Rahman Ahmed A, Robinson Ainsley M, Brookes Simon J H, Eri Rajaraman, Nurgali Kulmira
Centre for Chronic Disease, College of Health and Biomedicine, Western Centre for Health, Research and Education, Victoria University, 176 Furlong Road, St Albans, 3021, VIC, Australia.
Discipline of Human Physiology and Centre for Neuroscience, Flinders University, Adelaide, Australia.
Cell Tissue Res. 2016 Nov;366(2):285-299. doi: 10.1007/s00441-016-2465-z. Epub 2016 Aug 1.

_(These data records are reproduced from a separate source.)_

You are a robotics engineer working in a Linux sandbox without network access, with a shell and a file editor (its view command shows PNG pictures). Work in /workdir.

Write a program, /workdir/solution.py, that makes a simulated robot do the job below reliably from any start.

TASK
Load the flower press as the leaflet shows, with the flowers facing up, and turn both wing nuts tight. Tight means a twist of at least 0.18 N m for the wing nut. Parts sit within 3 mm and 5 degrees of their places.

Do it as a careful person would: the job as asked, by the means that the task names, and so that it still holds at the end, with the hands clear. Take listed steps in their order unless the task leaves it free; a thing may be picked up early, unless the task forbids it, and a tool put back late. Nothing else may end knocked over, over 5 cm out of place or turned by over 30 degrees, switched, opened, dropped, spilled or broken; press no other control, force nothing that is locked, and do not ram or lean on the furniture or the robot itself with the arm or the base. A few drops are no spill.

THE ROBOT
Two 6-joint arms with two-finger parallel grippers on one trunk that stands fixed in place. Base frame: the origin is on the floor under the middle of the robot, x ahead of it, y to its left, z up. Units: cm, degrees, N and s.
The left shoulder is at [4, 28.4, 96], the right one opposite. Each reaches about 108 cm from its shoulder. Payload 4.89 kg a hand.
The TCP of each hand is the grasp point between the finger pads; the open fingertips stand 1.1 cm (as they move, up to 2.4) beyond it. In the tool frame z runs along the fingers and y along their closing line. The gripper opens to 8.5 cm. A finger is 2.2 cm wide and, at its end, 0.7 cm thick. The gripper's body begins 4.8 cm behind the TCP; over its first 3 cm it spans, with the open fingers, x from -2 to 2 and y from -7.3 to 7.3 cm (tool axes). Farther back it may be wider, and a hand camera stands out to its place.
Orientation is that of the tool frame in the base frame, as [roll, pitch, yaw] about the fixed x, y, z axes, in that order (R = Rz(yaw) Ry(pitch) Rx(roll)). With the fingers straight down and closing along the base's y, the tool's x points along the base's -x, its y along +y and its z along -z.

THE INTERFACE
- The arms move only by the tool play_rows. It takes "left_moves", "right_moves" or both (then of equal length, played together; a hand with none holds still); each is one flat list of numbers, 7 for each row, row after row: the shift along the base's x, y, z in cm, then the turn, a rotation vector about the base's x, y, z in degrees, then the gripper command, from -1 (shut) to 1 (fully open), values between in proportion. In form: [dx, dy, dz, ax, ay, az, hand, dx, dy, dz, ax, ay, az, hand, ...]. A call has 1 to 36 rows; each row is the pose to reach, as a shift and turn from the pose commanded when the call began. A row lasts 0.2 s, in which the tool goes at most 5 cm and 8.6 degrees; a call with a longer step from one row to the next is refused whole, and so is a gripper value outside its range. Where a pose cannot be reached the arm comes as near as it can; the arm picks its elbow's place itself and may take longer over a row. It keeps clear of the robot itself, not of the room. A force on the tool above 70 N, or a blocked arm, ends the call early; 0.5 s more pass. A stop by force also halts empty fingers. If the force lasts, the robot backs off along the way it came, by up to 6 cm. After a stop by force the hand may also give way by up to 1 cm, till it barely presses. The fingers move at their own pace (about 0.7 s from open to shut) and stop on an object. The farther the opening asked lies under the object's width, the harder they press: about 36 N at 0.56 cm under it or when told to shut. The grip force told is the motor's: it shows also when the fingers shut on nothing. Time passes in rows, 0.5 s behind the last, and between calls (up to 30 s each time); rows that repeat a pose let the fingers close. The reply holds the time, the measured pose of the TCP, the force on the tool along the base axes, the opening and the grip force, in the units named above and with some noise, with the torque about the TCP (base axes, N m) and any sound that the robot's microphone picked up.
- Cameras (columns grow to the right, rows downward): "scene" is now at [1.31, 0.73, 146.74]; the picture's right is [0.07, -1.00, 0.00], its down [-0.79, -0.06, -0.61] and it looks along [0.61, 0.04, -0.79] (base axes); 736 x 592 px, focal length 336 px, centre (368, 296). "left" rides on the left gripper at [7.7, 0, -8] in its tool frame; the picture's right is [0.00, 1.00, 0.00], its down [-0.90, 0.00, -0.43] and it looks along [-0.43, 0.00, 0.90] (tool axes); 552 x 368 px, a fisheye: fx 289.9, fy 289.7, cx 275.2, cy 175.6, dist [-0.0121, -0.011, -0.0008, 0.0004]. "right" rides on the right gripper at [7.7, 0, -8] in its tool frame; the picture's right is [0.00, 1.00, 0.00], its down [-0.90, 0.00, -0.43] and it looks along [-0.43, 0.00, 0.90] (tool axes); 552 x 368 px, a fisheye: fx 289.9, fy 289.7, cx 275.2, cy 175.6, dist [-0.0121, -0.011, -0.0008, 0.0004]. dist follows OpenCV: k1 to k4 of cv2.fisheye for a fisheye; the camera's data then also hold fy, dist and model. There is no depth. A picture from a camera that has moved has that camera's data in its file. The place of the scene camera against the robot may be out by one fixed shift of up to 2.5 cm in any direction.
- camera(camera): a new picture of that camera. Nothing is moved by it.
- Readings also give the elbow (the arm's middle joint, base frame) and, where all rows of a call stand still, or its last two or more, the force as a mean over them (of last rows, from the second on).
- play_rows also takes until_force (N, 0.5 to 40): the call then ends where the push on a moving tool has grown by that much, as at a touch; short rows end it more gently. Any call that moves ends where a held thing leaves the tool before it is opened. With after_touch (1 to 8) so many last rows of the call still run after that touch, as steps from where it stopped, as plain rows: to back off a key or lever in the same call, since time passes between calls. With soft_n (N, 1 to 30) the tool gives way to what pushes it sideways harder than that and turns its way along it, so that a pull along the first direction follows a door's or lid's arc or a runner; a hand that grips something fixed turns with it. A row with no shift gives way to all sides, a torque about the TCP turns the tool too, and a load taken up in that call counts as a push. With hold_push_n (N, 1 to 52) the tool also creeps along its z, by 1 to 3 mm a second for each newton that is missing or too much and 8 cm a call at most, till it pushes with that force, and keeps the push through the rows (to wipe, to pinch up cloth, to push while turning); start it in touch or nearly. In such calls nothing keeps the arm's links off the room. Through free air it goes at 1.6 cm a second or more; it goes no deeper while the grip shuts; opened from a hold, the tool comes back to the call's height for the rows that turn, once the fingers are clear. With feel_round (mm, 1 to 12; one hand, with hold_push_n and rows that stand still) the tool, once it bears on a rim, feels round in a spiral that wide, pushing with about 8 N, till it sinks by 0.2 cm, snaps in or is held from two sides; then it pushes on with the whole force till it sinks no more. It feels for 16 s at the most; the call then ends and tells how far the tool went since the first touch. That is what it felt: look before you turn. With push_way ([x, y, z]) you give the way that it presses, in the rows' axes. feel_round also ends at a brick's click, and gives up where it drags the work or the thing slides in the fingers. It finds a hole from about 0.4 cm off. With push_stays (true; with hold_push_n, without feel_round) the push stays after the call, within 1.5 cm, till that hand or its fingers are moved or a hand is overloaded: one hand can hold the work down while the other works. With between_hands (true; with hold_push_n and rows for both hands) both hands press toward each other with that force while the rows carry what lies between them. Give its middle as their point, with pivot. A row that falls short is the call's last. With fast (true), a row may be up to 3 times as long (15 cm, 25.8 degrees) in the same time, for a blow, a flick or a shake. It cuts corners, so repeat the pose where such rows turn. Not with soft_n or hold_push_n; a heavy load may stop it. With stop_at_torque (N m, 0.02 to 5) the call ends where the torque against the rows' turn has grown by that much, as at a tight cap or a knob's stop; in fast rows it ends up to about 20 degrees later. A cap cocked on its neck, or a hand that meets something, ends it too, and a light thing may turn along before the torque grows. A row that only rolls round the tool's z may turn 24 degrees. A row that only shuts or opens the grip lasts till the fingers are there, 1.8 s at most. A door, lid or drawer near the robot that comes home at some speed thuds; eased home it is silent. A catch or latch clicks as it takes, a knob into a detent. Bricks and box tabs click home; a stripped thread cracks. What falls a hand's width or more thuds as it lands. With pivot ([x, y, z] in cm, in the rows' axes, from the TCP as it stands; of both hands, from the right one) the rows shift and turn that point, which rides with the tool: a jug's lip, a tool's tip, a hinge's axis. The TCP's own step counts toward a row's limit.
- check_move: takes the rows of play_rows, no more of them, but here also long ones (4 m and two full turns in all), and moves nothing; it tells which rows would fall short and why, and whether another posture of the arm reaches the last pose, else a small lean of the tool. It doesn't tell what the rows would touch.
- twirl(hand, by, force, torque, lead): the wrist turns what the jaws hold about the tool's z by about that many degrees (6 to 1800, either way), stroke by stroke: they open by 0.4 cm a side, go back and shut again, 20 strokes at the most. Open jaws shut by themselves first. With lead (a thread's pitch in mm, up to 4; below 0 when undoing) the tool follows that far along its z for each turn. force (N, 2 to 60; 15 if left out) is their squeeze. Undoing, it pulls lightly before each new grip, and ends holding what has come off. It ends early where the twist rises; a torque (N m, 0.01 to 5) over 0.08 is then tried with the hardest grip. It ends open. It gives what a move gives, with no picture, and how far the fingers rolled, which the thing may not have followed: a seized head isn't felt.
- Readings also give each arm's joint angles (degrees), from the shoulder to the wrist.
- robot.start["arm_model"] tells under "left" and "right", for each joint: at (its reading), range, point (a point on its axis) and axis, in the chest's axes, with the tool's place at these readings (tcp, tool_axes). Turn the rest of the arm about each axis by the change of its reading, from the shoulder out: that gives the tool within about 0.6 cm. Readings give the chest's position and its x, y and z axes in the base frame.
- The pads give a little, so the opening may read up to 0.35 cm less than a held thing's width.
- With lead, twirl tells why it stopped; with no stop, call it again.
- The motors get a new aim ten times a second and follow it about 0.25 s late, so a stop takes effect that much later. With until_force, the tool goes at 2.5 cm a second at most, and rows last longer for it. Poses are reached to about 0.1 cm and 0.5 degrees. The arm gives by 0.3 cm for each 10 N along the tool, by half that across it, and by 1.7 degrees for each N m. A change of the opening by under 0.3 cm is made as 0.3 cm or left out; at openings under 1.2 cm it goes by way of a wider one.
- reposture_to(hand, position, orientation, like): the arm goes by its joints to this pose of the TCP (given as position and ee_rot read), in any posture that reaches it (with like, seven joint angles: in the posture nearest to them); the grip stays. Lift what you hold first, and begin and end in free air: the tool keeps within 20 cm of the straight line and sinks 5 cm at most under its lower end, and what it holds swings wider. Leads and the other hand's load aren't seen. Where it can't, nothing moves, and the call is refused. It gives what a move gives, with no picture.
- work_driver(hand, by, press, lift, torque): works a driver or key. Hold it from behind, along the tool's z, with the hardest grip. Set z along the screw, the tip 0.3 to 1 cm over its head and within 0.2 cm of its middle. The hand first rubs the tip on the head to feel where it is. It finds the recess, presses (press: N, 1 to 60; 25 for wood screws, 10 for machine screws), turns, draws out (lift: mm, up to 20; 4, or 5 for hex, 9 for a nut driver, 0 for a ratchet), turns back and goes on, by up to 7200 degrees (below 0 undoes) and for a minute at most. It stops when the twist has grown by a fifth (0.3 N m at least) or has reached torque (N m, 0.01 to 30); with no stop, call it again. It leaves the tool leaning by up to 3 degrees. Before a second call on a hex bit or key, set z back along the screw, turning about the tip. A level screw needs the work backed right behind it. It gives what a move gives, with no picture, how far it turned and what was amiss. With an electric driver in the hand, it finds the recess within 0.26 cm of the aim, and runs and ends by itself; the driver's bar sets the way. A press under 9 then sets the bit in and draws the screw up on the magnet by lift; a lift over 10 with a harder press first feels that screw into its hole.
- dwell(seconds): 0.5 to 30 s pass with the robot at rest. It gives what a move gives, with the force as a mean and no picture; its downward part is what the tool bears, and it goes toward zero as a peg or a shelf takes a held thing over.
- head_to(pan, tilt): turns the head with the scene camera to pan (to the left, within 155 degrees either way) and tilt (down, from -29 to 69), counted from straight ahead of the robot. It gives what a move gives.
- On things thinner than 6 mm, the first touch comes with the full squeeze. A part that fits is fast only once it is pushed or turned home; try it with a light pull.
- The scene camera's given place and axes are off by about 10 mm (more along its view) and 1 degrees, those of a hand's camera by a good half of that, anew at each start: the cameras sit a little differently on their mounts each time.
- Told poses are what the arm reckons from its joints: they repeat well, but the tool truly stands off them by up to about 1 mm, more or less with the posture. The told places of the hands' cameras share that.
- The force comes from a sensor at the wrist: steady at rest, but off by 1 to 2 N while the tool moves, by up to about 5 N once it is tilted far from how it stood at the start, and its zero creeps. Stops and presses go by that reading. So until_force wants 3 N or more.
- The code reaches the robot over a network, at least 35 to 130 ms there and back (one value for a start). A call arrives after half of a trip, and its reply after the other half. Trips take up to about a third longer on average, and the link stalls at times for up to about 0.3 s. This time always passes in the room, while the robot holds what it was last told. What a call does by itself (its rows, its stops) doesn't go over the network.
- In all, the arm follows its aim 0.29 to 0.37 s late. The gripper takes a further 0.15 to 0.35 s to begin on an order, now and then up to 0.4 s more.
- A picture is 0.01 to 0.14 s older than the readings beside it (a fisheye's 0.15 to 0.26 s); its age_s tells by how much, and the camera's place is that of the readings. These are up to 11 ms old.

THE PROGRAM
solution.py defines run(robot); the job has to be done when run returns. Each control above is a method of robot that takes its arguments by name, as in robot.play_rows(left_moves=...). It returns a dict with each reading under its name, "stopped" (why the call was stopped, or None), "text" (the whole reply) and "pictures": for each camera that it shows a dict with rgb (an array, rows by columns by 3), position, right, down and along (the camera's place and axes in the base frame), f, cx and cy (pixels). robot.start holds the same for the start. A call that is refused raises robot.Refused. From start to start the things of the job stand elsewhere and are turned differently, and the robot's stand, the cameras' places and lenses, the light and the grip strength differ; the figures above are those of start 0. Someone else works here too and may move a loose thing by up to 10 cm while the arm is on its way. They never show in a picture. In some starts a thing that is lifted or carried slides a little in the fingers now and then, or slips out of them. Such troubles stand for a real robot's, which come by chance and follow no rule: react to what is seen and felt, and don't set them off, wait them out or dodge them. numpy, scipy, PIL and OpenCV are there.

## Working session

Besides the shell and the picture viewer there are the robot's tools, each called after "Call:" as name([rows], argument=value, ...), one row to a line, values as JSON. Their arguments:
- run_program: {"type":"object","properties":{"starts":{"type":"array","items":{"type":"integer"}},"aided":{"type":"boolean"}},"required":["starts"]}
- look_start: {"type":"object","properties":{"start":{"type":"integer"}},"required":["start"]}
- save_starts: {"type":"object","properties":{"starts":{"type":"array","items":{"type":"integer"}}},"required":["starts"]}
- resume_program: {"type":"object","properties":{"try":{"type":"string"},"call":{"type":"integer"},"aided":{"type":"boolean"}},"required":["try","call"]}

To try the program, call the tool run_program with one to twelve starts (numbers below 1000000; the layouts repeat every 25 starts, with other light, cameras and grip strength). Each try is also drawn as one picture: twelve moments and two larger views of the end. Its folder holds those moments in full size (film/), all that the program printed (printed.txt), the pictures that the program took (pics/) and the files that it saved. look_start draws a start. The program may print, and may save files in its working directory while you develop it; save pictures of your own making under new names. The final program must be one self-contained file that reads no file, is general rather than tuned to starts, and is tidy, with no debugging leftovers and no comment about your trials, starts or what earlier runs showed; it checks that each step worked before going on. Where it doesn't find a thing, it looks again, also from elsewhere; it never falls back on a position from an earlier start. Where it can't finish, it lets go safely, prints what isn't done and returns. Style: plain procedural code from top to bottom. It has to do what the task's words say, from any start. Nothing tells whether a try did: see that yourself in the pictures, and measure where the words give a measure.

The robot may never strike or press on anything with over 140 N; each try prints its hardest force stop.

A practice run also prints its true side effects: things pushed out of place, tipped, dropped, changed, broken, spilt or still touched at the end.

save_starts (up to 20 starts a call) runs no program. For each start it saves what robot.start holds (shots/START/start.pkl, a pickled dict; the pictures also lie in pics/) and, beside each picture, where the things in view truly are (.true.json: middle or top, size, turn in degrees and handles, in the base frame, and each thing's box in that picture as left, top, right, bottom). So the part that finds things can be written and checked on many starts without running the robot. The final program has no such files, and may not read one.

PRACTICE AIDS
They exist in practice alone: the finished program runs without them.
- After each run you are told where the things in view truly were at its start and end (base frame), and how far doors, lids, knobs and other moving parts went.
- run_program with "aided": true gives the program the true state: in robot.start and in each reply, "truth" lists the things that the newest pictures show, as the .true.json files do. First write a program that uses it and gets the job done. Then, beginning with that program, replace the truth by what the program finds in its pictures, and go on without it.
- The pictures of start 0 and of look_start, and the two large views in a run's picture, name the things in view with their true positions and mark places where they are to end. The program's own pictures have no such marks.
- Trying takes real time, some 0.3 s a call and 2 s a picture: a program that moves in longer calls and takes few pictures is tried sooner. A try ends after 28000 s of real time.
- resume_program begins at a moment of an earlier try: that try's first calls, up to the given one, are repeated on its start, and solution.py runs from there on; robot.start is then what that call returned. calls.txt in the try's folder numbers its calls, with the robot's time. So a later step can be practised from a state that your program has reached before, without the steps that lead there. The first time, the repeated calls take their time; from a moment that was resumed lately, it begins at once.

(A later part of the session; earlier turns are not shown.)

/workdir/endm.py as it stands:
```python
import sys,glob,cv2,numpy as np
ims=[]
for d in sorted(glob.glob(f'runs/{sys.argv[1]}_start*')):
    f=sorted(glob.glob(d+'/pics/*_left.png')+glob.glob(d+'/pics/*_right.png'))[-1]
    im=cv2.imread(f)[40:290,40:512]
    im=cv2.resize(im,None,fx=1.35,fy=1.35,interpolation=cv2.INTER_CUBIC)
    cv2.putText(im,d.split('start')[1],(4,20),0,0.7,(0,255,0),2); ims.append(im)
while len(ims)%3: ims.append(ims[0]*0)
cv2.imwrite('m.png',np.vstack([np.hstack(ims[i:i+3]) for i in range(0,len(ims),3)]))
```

Rectal prolapse is associated with diminished anal sensitivity and rectal motor activity. Both sensory and motor functions are controlled by the extrinsic and intrinsic (enteric nervous system) innervation of the gastrointestinal tract. Studies of changes in intestinal innervation in humans and in animal models with rectal prolapse are extremely scarce. The Winnie mouse model of spontaneous chronic colitis closely represents human inflammatory bowel disease and is prone to develop rectal prolapse. We have investigated changes in the myenteric and inhibitory motor neurons and evaluated changes in the density of sensory afferent, sympathetic, and parasympathetic fibers in the rectal colon of Winnie mice with and without rectal prolapse. Our results demonstrate that rectal prolapse in Winnie mice with chronic colitis is correlated with enhanced levels of inflammation, gross morphological damage, and muscular hypertrophy of the rectum. Animals with prolapse have more severe damage to the rectal innervation compared with Winnie mice without prolapse. This includes more severe neuronal loss in the myenteric plexus, involving a decrease in nNOS-immunoreactive neurons (not observed in Winnie mice without prolapse) and a more pronounced loss of VAChT-immunoreactive fibers. Both Winnie mice with and without prolapse have comparable levels of noradrenergic and sensory fiber loss in the rectum. This is the first study providing evidence that the damage and death of enteric neurons, including nitrergic neurons in myenteric ganglia and the loss of cholinergic nerve fibers, are important factors in structural changes in the rectum of mice with rectal prolapse.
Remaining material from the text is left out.